Let's be honest about this.* (Why not? What do we have to lose at this late hour?) Our species may lack the wisdom to survive the next century or two, let alone to sustain and renew itself through future millennia.

I’m not concerned just about our self-destructive carbon addiction, which is causing us to alter the ecosphere beyond repair with our greenhouse gas emissions, which are slowly but surely turning the planet into a gas oven. I’m concerned as well about our demonstrated capacity to design and implement sophisticated and efficient death technologies – nuclear, biological, chemical, nanobotic, and YTBD (yet to be discovered) – some of which are still in their technical or conceptual infancy.
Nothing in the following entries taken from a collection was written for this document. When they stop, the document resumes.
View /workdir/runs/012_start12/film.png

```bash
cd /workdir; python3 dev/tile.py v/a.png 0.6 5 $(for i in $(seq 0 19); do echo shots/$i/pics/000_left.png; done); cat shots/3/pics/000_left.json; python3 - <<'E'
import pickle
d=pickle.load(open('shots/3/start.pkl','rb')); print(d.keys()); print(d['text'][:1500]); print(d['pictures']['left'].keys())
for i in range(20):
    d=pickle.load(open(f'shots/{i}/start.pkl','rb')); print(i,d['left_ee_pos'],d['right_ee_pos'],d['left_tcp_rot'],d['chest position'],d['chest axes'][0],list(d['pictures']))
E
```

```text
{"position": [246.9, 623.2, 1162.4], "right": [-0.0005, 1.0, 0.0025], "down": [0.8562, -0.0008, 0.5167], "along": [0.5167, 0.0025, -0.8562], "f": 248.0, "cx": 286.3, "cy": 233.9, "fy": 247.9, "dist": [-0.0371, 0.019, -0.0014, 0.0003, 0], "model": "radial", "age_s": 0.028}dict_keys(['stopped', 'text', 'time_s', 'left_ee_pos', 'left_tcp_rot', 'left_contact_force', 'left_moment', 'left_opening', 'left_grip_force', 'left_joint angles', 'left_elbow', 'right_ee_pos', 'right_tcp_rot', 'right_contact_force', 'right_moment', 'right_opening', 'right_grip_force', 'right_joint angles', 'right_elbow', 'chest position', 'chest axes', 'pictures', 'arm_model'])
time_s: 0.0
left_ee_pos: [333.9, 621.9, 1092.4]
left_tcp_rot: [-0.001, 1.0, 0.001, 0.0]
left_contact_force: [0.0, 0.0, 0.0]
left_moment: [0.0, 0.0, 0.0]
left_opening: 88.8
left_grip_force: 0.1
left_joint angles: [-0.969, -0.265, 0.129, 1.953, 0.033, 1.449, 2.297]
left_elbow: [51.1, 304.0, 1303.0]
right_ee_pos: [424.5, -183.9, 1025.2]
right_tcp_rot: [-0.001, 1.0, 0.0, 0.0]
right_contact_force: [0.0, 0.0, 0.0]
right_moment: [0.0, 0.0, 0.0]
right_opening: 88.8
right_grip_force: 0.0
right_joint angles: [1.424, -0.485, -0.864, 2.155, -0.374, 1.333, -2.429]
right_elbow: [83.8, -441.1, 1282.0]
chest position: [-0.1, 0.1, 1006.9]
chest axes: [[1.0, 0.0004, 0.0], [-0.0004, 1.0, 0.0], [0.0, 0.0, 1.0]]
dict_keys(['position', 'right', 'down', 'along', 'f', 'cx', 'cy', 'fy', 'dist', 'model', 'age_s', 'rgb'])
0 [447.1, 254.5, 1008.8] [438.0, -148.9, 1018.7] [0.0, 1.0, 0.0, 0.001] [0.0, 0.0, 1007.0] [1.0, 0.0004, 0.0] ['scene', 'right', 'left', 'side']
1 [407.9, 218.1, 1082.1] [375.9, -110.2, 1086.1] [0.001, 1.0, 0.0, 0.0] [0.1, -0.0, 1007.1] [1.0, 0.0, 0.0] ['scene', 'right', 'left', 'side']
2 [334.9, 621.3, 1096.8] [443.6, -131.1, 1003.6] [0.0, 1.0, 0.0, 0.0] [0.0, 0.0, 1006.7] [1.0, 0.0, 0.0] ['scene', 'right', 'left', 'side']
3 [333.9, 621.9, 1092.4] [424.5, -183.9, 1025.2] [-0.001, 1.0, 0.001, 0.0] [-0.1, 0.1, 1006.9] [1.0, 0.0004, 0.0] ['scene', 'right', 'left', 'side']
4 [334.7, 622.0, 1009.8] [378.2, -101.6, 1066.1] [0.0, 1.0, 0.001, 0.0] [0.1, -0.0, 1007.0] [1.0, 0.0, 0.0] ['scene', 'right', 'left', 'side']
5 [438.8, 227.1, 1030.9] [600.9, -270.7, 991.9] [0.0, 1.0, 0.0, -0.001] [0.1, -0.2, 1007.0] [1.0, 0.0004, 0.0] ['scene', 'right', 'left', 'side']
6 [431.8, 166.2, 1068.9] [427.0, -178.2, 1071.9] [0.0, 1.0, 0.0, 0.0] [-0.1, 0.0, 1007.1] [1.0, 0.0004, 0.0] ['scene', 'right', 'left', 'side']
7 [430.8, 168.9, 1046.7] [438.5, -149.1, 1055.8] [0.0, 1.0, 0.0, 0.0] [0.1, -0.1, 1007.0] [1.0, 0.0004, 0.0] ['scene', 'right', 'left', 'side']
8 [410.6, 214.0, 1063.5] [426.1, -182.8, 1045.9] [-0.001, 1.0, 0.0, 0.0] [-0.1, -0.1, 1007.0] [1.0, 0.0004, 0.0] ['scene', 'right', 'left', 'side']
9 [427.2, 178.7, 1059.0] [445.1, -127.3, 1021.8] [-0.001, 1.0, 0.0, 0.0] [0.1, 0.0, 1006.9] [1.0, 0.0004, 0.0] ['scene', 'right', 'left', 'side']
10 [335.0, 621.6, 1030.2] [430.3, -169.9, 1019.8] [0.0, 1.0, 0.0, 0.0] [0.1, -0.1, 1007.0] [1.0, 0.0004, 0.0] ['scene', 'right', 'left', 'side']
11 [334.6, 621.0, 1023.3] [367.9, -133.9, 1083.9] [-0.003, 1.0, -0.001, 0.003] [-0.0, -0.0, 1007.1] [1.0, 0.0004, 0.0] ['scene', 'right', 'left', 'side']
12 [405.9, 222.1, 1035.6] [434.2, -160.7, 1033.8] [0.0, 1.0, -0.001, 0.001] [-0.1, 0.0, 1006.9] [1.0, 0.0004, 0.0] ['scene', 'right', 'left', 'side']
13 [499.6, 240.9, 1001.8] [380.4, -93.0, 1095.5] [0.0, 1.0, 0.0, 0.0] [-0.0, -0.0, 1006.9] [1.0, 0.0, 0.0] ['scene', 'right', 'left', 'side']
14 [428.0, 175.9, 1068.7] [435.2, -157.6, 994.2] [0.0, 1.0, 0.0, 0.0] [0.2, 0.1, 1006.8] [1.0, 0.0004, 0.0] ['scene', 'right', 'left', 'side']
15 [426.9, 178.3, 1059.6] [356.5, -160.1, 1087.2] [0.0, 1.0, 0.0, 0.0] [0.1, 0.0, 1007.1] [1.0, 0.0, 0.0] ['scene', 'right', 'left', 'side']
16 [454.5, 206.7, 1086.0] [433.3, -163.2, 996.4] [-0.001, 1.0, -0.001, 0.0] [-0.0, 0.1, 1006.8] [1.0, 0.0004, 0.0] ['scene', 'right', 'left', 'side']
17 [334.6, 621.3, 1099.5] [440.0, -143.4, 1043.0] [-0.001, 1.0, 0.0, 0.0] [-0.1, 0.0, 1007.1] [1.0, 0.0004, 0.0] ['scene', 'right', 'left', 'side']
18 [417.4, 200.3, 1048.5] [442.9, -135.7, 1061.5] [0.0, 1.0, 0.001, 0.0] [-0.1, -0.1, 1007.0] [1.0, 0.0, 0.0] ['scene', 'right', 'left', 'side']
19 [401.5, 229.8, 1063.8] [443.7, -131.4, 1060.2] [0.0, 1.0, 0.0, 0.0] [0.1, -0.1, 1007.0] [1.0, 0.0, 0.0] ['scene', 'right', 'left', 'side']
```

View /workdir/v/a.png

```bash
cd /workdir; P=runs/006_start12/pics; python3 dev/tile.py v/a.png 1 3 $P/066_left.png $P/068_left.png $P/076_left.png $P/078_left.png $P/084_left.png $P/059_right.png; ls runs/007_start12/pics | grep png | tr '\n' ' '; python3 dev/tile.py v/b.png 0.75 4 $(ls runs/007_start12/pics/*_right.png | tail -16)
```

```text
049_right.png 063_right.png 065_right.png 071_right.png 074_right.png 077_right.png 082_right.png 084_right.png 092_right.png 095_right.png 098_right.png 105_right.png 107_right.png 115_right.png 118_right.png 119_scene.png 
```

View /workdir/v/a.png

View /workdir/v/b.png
I'd like to believe we'll have the wisdom to stop inflicting these deadly marvels of human ingenuity upon each other, and thus upon ourselves as a species. But lately, Homo sapiens has been looking less like the "wise human" than like a child playing with a hand grenade.


Wisdom is a word we don’t hear much anymore. Knowledge? Yes. Information? Yes. Data? We’re drowning in data. We have metrics now for everything from the Gross World Product to the number of times per day we check our “smartphones.” (There’s an app now that will count these for you, and probably graph them, analyze them, and secretly forward the results to Globatron and NSA.)
I fully realize we don’t all agree with regard to what "wisdom" means. The word (or its closest synonyms in other languages) has been understood differently in wisdom literatures and traditions not only in Western civilizations, but in civilizations around the world, both past and present. Human societies throughout history have relied upon their wisdom traditions to offer guidance and direction in their struggles to survive.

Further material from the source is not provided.